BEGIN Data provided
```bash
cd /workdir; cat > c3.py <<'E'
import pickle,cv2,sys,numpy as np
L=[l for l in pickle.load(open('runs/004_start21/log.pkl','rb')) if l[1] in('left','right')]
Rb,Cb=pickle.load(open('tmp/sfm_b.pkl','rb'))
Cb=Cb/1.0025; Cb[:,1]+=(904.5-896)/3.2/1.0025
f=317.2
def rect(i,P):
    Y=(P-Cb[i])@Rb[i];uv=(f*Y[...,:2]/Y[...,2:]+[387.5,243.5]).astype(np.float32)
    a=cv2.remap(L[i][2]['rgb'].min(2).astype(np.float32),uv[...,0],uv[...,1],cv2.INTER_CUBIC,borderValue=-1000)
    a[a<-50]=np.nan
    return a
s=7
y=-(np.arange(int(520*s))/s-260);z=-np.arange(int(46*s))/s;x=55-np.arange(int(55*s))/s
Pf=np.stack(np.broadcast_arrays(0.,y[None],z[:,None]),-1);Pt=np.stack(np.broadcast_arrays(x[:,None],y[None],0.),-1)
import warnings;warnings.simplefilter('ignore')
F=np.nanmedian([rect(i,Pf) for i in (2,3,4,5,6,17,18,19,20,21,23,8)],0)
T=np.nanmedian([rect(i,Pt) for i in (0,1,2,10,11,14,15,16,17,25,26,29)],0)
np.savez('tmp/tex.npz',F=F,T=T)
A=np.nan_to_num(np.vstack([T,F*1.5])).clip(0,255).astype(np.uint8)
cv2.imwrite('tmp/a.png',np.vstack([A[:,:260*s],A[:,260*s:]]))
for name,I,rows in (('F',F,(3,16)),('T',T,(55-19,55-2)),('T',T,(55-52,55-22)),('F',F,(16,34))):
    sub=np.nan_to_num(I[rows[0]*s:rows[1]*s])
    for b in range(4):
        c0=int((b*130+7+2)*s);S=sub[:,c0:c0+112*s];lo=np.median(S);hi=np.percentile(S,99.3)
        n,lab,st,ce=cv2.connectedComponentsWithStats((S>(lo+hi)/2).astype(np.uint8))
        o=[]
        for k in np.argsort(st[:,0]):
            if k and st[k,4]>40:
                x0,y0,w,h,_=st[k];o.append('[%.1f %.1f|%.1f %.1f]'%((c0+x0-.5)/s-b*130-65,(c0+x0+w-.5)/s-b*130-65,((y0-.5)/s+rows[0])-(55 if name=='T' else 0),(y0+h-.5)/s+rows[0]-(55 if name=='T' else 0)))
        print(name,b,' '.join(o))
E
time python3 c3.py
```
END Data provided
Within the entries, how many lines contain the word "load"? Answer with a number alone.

2